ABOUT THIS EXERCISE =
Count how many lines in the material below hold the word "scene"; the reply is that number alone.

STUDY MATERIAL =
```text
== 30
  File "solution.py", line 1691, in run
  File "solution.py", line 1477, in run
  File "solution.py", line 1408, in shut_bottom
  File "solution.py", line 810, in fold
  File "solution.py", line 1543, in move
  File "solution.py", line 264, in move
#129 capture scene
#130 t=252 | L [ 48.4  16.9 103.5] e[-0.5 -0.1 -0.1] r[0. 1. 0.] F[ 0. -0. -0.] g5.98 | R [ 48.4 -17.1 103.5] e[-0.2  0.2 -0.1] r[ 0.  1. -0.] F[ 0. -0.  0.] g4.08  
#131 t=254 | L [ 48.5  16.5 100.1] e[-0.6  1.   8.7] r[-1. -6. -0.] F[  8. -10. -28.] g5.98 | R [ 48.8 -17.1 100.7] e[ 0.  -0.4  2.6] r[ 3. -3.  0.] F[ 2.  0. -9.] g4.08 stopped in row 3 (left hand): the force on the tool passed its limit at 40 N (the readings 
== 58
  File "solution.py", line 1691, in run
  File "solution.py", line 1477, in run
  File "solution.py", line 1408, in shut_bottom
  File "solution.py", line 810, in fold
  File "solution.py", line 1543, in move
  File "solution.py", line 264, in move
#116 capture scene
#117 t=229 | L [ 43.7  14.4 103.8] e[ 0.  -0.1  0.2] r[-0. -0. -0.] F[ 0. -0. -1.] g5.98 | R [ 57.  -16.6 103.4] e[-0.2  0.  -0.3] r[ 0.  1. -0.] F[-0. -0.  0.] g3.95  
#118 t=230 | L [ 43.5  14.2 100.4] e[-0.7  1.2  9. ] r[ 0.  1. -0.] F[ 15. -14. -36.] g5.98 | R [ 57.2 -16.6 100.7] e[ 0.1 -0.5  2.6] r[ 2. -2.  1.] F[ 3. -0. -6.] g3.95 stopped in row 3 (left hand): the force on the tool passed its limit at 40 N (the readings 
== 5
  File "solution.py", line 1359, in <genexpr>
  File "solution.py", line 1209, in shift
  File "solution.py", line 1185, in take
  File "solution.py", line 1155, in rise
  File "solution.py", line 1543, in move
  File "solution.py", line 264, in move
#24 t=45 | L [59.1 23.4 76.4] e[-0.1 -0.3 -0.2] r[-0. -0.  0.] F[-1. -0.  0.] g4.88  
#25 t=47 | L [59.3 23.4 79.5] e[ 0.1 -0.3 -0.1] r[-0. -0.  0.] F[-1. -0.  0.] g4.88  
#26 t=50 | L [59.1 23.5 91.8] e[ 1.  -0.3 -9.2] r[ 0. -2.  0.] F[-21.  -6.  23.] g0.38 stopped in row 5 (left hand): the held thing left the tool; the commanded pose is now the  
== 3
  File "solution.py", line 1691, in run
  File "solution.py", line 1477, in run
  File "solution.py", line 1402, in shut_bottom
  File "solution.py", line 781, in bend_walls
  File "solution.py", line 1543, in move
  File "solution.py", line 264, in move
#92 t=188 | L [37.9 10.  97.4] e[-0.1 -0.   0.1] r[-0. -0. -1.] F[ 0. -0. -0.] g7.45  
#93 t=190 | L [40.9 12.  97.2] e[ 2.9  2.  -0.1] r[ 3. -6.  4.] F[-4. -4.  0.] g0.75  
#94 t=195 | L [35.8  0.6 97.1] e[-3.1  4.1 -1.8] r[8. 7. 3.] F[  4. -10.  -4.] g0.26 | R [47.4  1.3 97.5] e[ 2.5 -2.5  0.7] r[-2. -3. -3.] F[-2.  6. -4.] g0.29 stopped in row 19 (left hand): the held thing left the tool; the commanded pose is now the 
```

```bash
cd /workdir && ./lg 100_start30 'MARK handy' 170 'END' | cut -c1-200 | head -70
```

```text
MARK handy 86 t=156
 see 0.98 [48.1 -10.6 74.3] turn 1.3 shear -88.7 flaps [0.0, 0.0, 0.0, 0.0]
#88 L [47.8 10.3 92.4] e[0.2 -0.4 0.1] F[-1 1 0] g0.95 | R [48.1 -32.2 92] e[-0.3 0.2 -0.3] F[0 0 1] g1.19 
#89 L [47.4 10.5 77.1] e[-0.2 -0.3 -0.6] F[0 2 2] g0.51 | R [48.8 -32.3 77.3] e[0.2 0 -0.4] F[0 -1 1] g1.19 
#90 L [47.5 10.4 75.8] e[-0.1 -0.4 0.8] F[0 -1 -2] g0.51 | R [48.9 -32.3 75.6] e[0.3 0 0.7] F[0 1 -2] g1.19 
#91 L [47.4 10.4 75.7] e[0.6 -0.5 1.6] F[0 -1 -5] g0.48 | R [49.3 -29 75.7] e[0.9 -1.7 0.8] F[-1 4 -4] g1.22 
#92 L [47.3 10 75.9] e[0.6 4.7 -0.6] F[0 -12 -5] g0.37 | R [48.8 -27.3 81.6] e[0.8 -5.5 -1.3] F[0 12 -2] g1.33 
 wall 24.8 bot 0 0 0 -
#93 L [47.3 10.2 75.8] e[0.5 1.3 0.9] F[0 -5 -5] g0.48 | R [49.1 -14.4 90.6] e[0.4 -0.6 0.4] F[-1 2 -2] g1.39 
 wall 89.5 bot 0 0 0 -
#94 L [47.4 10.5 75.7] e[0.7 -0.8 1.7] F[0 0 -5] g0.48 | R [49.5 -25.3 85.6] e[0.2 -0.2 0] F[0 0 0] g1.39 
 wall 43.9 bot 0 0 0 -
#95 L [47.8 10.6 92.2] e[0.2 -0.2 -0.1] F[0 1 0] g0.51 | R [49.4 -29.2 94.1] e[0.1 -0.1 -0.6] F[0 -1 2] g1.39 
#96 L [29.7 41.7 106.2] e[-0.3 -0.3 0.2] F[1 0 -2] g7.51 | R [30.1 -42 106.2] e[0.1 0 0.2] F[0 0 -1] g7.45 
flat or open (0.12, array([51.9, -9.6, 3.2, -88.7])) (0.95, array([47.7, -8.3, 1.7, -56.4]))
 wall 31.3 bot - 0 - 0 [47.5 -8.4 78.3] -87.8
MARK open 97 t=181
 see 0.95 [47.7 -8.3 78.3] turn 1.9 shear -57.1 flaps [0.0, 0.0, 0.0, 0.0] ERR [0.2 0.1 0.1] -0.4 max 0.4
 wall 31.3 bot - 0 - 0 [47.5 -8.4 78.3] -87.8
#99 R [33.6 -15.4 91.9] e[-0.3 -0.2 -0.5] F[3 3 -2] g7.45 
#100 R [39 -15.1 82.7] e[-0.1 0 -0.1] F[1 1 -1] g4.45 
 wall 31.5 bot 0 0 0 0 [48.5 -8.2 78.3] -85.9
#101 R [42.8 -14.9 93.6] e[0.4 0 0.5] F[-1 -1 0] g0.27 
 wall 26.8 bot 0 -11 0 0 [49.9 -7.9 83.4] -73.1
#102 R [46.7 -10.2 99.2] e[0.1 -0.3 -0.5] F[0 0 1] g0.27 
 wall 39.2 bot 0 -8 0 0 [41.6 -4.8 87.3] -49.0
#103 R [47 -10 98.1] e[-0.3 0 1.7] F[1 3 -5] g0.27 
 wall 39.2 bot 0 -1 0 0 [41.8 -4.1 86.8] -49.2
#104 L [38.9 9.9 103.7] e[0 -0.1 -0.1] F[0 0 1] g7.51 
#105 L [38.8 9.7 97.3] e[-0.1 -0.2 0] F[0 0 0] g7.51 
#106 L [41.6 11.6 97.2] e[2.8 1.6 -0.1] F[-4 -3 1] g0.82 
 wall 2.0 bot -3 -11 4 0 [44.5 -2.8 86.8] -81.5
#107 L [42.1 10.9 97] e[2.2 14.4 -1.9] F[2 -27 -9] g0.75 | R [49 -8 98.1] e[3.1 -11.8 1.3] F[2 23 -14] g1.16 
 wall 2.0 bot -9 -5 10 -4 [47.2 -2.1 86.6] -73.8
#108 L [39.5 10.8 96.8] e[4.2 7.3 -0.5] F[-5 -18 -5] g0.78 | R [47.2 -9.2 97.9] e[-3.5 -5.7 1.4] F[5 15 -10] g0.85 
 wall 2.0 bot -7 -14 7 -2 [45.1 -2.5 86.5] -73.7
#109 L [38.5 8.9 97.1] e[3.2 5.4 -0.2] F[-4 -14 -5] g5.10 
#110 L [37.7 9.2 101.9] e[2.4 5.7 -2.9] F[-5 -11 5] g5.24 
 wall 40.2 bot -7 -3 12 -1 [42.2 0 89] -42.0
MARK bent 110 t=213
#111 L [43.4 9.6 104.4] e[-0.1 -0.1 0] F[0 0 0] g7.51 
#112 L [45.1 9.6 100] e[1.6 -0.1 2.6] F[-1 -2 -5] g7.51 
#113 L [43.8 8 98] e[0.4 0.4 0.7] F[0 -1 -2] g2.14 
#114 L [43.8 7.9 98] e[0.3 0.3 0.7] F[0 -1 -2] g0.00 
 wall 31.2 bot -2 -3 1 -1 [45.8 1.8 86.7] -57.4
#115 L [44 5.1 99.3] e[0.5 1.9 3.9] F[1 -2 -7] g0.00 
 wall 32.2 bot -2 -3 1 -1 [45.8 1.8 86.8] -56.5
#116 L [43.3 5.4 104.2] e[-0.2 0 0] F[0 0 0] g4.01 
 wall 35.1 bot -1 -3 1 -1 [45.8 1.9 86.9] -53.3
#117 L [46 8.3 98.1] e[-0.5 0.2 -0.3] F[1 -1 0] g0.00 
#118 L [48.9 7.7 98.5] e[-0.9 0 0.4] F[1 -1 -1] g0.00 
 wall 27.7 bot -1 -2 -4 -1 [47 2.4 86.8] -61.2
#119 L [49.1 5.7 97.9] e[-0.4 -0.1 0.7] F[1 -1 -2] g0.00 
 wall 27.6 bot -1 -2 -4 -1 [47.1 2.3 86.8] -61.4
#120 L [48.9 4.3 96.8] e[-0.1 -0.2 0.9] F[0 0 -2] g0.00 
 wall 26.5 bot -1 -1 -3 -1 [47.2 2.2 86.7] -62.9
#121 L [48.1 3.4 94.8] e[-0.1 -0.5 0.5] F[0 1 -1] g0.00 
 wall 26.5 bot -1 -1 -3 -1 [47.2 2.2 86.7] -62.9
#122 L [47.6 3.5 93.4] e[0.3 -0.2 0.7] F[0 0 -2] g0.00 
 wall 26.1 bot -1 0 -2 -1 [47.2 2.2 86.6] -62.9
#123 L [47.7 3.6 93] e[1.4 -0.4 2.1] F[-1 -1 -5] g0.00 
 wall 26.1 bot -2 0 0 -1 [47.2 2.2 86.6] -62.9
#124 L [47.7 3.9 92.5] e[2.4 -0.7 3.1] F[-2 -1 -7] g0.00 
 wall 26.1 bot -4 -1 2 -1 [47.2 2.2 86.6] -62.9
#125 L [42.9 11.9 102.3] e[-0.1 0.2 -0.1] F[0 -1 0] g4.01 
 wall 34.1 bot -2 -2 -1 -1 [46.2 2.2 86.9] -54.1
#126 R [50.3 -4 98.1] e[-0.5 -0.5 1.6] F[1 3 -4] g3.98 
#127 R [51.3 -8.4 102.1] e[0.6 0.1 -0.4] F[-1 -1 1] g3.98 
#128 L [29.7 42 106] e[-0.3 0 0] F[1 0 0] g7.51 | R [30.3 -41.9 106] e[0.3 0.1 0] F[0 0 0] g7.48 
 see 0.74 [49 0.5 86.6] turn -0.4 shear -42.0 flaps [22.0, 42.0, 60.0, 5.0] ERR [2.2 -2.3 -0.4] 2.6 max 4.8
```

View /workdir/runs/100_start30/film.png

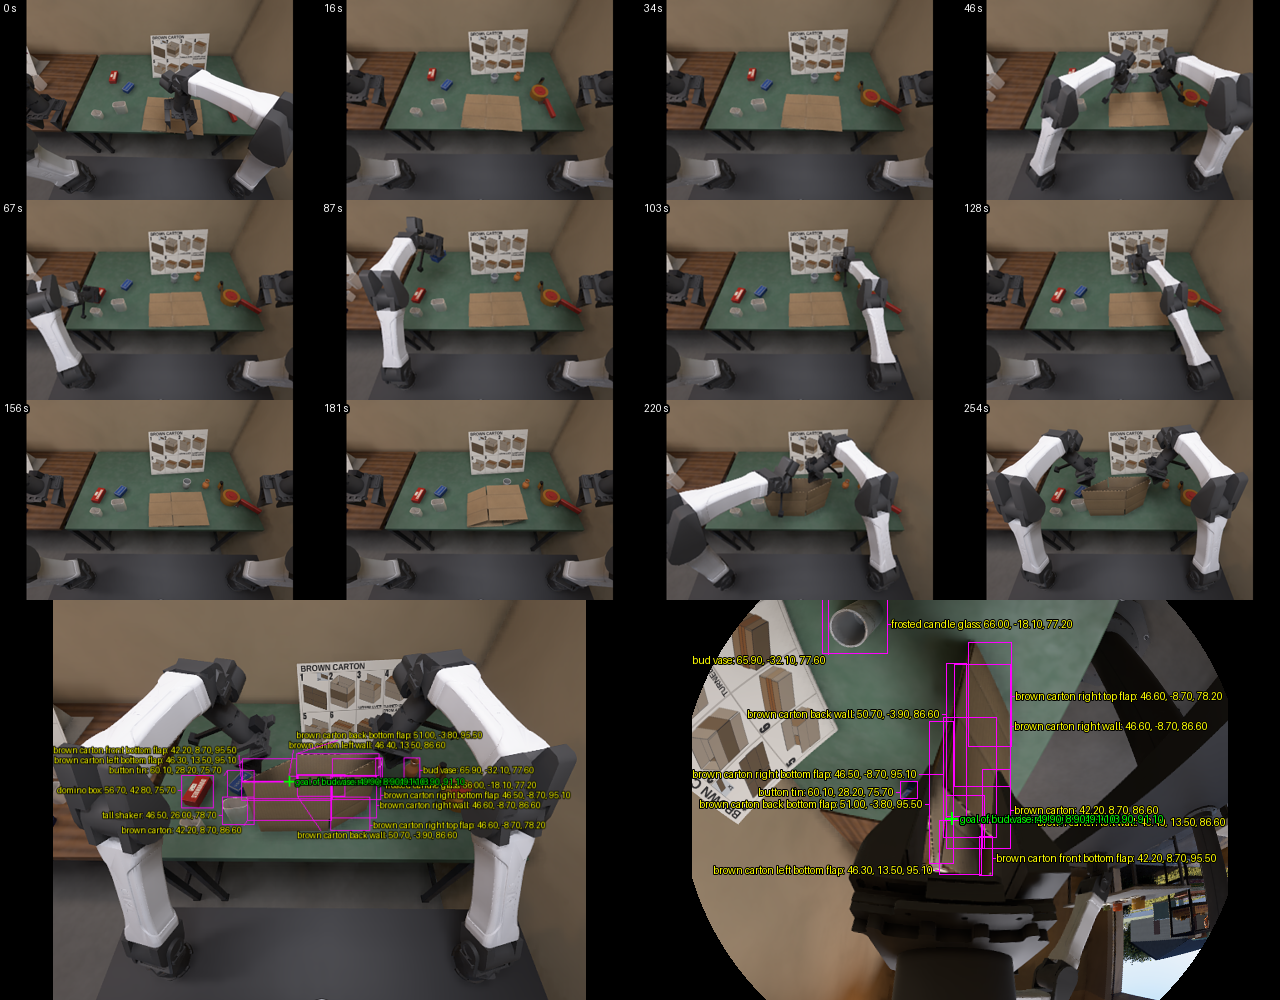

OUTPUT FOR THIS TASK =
2